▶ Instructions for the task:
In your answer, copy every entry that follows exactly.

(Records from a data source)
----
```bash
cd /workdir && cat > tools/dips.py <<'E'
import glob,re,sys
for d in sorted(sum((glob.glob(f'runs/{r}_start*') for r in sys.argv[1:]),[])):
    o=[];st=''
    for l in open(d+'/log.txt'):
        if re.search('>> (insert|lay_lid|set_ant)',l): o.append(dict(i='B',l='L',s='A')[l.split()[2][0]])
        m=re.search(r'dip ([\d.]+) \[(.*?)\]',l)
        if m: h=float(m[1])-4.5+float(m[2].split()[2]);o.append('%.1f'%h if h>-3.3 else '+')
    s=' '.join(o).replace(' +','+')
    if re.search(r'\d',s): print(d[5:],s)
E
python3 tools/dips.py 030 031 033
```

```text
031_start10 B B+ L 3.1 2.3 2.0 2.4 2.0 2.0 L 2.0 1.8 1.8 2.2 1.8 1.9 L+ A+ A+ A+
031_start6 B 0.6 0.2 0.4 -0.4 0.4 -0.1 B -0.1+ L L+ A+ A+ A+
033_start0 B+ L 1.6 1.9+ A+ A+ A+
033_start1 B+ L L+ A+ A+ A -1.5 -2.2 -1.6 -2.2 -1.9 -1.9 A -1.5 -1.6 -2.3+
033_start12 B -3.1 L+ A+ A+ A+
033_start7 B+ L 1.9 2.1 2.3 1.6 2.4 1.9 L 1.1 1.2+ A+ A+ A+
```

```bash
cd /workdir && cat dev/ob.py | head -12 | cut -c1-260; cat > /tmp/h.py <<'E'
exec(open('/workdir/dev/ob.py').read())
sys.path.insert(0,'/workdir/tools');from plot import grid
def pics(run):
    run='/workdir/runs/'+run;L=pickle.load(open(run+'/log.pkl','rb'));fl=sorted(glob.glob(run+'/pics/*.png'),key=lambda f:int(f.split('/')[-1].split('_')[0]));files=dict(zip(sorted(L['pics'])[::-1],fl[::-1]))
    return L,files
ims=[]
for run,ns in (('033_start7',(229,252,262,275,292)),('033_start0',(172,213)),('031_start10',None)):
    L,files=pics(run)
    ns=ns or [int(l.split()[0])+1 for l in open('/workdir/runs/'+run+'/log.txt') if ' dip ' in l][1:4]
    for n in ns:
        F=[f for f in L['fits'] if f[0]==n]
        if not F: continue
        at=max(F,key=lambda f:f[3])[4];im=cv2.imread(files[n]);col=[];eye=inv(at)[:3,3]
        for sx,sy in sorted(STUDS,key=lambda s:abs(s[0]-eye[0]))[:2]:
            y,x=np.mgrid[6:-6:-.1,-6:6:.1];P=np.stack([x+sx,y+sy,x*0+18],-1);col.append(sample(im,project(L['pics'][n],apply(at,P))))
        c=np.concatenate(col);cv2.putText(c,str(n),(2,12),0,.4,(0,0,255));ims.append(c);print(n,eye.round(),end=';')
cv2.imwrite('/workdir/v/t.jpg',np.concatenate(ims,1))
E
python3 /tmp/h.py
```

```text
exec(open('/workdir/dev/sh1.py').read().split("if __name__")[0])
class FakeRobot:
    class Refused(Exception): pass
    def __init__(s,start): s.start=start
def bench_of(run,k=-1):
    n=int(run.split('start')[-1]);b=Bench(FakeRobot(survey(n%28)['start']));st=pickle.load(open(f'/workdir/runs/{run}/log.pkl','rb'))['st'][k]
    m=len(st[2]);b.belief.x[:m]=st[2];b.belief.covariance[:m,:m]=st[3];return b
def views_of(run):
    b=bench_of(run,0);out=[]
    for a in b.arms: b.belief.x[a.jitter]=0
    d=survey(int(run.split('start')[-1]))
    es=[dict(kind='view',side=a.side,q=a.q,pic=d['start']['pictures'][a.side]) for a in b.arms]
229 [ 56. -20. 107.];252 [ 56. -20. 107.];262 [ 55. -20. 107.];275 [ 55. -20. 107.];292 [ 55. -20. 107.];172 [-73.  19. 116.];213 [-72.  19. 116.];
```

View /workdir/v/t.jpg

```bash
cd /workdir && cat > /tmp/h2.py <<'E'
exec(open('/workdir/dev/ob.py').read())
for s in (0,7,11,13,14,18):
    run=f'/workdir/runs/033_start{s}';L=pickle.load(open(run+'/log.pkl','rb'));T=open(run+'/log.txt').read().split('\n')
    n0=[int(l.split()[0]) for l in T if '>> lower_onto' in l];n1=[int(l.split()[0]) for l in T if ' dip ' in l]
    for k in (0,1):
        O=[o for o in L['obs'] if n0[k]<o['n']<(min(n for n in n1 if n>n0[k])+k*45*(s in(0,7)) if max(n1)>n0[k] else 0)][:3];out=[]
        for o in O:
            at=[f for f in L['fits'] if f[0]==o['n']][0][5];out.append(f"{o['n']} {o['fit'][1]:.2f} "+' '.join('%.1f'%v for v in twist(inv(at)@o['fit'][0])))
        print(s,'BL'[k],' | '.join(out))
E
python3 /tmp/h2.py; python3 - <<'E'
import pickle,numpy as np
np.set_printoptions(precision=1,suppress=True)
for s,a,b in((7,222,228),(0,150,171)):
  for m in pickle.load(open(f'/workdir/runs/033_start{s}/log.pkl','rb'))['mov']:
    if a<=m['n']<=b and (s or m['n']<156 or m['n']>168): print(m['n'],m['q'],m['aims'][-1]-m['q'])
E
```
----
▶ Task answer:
```bash
cd /workdir && cat > tools/dips.py <<'E'
import glob,re,sys
for d in sorted(sum((glob.glob(f'runs/{r}_start*') for r in sys.argv[1:]),[])):
    o=[];st=''
    for l in open(d+'/log.txt'):
        if re.search('>> (insert|lay_lid|set_ant)',l): o.append(dict(i='B',l='L',s='A')[l.split()[2][0]])
        m=re.search(r'dip ([\d.]+) \[(.*?)\]',l)
        if m: h=float(m[1])-4.5+float(m[2].split()[2]);o.append('%.1f'%h if h>-3.3 else '+')
    s=' '.join(o).replace(' +','+')
    if re.search(r'\d',s): print(d[5:],s)
E
python3 tools/dips.py 030 031 033
```

```text
031_start10 B B+ L 3.1 2.3 2.0 2.4 2.0 2.0 L 2.0 1.8 1.8 2.2 1.8 1.9 L+ A+ A+ A+
031_start6 B 0.6 0.2 0.4 -0.4 0.4 -0.1 B -0.1+ L L+ A+ A+ A+
033_start0 B+ L 1.6 1.9+ A+ A+ A+
033_start1 B+ L L+ A+ A+ A -1.5 -2.2 -1.6 -2.2 -1.9 -1.9 A -1.5 -1.6 -2.3+
033_start12 B -3.1 L+ A+ A+ A+
033_start7 B+ L 1.9 2.1 2.3 1.6 2.4 1.9 L 1.1 1.2+ A+ A+ A+
```

```bash
cd /workdir && cat dev/ob.py | head -12 | cut -c1-260; cat > /tmp/h.py <<'E'
exec(open('/workdir/dev/ob.py').read())
sys.path.insert(0,'/workdir/tools');from plot import grid
def pics(run):
    run='/workdir/runs/'+run;L=pickle.load(open(run+'/log.pkl','rb'));fl=sorted(glob.glob(run+'/pics/*.png'),key=lambda f:int(f.split('/')[-1].split('_')[0]));files=dict(zip(sorted(L['pics'])[::-1],fl[::-1]))
    return L,files
ims=[]
for run,ns in (('033_start7',(229,252,262,275,292)),('033_start0',(172,213)),('031_start10',None)):
    L,files=pics(run)
    ns=ns or [int(l.split()[0])+1 for l in open('/workdir/runs/'+run+'/log.txt') if ' dip ' in l][1:4]
    for n in ns:
        F=[f for f in L['fits'] if f[0]==n]
        if not F: continue
        at=max(F,key=lambda f:f[3])[4];im=cv2.imread(files[n]);col=[];eye=inv(at)[:3,3]
        for sx,sy in sorted(STUDS,key=lambda s:abs(s[0]-eye[0]))[:2]:
            y,x=np.mgrid[6:-6:-.1,-6:6:.1];P=np.stack([x+sx,y+sy,x*0+18],-1);col.append(sample(im,project(L['pics'][n],apply(at,P))))
        c=np.concatenate(col);cv2.putText(c,str(n),(2,12),0,.4,(0,0,255));ims.append(c);print(n,eye.round(),end=';')
cv2.imwrite('/workdir/v/t.jpg',np.concatenate(ims,1))
E
python3 /tmp/h.py
```

```text
exec(open('/workdir/dev/sh1.py').read().split("if __name__")[0])
class FakeRobot:
    class Refused(Exception): pass
    def __init__(s,start): s.start=start
def bench_of(run,k=-1):
    n=int(run.split('start')[-1]);b=Bench(FakeRobot(survey(n%28)['start']));st=pickle.load(open(f'/workdir/runs/{run}/log.pkl','rb'))['st'][k]
    m=len(st[2]);b.belief.x[:m]=st[2];b.belief.covariance[:m,:m]=st[3];return b
def views_of(run):
    b=bench_of(run,0);out=[]
    for a in b.arms: b.belief.x[a.jitter]=0
    d=survey(int(run.split('start')[-1]))
    es=[dict(kind='view',side=a.side,q=a.q,pic=d['start']['pictures'][a.side]) for a in b.arms]
229 [ 56. -20. 107.];252 [ 56. -20. 107.];262 [ 55. -20. 107.];275 [ 55. -20. 107.];292 [ 55. -20. 107.];172 [-73.  19. 116.];213 [-72.  19. 116.];
```

View /workdir/v/t.jpg

```bash
cd /workdir && cat > /tmp/h2.py <<'E'
exec(open('/workdir/dev/ob.py').read())
for s in (0,7,11,13,14,18):
    run=f'/workdir/runs/033_start{s}';L=pickle.load(open(run+'/log.pkl','rb'));T=open(run+'/log.txt').read().split('\n')
    n0=[int(l.split()[0]) for l in T if '>> lower_onto' in l];n1=[int(l.split()[0]) for l in T if ' dip ' in l]
    for k in (0,1):
        O=[o for o in L['obs'] if n0[k]<o['n']<(min(n for n in n1 if n>n0[k])+k*45*(s in(0,7)) if max(n1)>n0[k] else 0)][:3];out=[]
        for o in O:
            at=[f for f in L['fits'] if f[0]==o['n']][0][5];out.append(f"{o['n']} {o['fit'][1]:.2f} "+' '.join('%.1f'%v for v in twist(inv(at)@o['fit'][0])))
        print(s,'BL'[k],' | '.join(out))
E
python3 /tmp/h2.py; python3 - <<'E'
import pickle,numpy as np
np.set_printoptions(precision=1,suppress=True)
for s,a,b in((7,222,228),(0,150,171)):
  for m in pickle.load(open(f'/workdir/runs/033_start{s}/log.pkl','rb'))['mov']:
    if a<=m['n']<=b and (s or m['n']<156 or m['n']>168): print(m['n'],m['q'],m['aims'][-1]-m['q'])
E
```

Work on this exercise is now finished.